Neurologist Allen Mandir, M.D., longs to know what sparks
this shift. But a key step in doing that-linking small changes in the
brain with their effects on movement-hasn't yet happened. For one thing,
no one has a precise-enough handle on tremors. "Many think a tremor is a
tremor is a tremor," Mandir says, "yet tremors vary, not only by specific
disease but within the course of it."
Mandir puts a monitored finger through the paces.
Recently, Mandir and a team
including psychiatrist Laura Marsh, M.D., improved an existing
method to quantify tremors, a tactic that could insure earlier and better
diagnosis of Parkinson's disease (PD) and other motor ills. A full-blown
parkinsonian shake --the large-amplitude, 5-cycle-per-second variety-- is
obvious, he says. "But now we can detect early tremor so subtle even the
patient doesn't know about it." Before long, the technique should bring
precision to marking where patients stand in the course of motor disease.

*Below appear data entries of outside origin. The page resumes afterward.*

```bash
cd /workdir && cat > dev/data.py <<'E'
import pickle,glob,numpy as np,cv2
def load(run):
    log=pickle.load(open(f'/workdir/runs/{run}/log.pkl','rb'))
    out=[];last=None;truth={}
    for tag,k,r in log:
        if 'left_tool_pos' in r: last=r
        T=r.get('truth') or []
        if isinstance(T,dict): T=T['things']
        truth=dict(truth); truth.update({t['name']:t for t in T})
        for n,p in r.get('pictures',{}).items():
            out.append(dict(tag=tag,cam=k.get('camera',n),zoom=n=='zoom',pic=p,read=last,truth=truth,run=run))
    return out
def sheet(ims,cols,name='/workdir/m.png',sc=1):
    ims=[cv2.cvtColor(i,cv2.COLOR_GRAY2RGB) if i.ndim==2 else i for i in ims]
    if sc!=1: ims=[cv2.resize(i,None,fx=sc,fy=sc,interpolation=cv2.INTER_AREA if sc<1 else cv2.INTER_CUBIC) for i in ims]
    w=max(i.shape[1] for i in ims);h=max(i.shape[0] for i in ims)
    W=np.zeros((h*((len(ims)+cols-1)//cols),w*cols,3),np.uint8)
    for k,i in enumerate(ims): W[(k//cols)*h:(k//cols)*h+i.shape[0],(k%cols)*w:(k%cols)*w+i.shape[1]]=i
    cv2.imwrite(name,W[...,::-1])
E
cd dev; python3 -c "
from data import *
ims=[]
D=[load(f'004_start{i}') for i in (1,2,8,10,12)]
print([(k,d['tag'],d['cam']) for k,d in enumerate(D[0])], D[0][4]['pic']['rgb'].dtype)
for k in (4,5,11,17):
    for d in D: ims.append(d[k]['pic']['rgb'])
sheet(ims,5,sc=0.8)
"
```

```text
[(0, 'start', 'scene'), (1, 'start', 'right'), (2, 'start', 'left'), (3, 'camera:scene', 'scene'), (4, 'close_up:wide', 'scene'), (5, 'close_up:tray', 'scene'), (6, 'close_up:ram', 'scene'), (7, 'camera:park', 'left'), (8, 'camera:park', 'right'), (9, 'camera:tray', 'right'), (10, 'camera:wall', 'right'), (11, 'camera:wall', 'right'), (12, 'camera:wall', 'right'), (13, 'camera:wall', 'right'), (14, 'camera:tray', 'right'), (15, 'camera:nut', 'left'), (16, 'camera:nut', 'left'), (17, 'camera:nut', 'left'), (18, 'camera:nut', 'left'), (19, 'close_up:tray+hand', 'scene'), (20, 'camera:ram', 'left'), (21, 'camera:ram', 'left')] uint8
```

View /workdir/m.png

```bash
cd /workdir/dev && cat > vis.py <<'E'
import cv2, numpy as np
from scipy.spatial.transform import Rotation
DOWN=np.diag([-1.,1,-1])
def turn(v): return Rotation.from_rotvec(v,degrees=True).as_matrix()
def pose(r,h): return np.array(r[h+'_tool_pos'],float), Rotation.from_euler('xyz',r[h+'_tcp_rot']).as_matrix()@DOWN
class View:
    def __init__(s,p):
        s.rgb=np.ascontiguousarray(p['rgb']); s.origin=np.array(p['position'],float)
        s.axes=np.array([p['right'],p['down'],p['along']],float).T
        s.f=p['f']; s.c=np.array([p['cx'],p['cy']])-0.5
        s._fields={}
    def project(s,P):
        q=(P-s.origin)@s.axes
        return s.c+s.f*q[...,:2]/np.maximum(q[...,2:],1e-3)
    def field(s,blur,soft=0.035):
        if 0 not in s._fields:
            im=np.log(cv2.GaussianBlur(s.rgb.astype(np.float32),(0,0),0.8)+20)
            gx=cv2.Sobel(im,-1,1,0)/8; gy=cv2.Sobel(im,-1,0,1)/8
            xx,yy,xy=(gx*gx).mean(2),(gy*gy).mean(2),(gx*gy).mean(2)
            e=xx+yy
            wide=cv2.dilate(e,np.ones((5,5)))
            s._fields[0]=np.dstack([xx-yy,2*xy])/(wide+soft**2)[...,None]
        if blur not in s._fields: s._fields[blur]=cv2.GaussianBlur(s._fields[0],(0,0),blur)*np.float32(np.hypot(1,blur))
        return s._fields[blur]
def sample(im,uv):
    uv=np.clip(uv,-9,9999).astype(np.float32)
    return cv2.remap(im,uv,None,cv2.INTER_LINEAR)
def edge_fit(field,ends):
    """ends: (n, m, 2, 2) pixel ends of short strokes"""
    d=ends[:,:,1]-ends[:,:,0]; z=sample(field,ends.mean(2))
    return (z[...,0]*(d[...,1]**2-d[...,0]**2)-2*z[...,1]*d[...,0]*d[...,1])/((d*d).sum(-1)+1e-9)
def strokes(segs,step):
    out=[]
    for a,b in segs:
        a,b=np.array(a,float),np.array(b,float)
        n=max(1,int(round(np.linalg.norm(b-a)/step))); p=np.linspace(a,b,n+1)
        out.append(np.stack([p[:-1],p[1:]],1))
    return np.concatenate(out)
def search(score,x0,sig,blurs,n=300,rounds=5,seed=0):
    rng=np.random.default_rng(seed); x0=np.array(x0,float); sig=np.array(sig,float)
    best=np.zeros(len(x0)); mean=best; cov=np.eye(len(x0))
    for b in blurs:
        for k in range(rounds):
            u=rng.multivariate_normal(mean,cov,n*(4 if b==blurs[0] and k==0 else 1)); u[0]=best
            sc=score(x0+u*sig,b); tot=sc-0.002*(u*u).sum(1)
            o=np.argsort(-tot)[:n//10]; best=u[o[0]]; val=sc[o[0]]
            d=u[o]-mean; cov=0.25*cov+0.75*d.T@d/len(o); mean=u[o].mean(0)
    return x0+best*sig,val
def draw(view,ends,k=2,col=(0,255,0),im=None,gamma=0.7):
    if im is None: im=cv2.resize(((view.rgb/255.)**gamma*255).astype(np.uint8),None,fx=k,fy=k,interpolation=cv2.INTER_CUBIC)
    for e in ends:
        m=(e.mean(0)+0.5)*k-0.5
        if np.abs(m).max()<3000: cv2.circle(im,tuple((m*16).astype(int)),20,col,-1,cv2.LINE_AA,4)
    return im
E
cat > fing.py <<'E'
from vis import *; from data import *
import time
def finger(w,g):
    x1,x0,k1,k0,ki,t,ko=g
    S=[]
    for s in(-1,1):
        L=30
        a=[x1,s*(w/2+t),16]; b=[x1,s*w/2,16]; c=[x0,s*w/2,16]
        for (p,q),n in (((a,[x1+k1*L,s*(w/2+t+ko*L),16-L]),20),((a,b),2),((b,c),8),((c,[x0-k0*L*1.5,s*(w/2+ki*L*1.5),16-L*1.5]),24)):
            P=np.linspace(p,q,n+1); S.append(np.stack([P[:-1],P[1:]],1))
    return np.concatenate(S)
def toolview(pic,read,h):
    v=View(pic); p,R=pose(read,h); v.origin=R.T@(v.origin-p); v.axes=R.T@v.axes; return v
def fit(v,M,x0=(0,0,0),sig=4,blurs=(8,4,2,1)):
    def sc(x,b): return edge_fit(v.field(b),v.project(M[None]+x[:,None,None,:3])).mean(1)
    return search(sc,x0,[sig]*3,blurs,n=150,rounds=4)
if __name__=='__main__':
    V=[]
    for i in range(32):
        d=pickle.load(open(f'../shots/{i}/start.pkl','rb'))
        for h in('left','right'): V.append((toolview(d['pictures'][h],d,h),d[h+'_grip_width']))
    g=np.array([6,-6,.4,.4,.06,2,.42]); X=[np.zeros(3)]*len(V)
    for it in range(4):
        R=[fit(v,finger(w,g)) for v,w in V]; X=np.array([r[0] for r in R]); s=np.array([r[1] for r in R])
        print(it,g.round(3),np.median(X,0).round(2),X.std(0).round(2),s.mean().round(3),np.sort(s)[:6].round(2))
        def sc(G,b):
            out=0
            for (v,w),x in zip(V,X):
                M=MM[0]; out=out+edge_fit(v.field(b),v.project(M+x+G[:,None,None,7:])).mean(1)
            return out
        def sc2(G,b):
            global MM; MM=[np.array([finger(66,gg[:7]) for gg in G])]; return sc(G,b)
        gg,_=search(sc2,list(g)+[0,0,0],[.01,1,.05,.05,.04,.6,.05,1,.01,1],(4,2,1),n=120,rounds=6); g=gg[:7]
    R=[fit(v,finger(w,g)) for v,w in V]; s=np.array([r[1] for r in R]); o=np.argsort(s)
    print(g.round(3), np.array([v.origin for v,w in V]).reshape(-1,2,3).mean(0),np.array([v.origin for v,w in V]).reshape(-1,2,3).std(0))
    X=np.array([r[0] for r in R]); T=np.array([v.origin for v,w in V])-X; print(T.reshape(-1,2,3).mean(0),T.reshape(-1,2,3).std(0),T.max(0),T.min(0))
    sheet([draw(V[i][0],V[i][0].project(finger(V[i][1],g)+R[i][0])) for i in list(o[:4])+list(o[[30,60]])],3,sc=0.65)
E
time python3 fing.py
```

You can also follow treatment progress, he says.
Basically, Mandir
singles out a finger and affixes three accelerometers --devices similar to
air-- bag sensors in automobiles. Software he created transforms finger
data into a printout of tremor depth and frequency. With it, he can
distinguish cerebellar, parkinsonian and essential/physiological tremors
or some unexpected mixes: He recently found the constant hand movement of
many Parkinson's disease patients tinged with aspects of benign essential
tremor.
Also, because drug treatments for motor disease
prompt "pretty strong" placebo effects, quantifying tremor can eliminate
that patient bias, he says.
But tremor's not Mandir's sole focus.
He's also deconstructing the akinesia--difficulty
initiating movement-- and slowness of movement, orbradykinesia that mark motor disease. By focusing on
basic movements wired in the primate brain --in this case, a simple
back-and-forthing of the hand between two marks on a table-- he gets a
normal baseline reading to compare with motor disease
patients.
With electromyelography, the team records electrical
activity in target muscles. Typically, three phases of firing appear: a
burst when movement begins, when it's carried out and when muscles put on
the brakes. "PD patients, however, don't shut off like they should. They
overshoot; they undershoot. The crisp pattern is gone. You can see
bradykinesia's slow movement for example, or akinesia's simultaneous
firing of opposing muscles."
One surprising find --that PD
patients move more normally when someone says "go"-- may spark a novel way
to improve ability. "The 'go' signal may help evade bradykinesia and
akinesia," says Mandir. He's confirmed the effect in monkeys and is
testing a patient-carried device that gives audible cues.
Mandir
has quantified things so well at the muscle level he's able to spot
corresponding events in the brain. With functional MRI, he has matched
brain activity to the three phases of his movement task. Most important,
he can map the bursts' origin in the brain. The supplementary motor area,
for example, appears linked to readying and initiating movement. "In PD
patients, that area atypically fires at a low rate, doesn't build and
screws up the timing of movement."
Everyone knows the substantia
nigra as the seat of Parkinson's, he adds, but proving other areas are
involved has great importance for therapy. "We're seeing PD's effects
throughout the brain. My hope is that the disease's pathology is minor;
correct it and there'll be a massive righting of the brain." For more information, call
410.614.1216.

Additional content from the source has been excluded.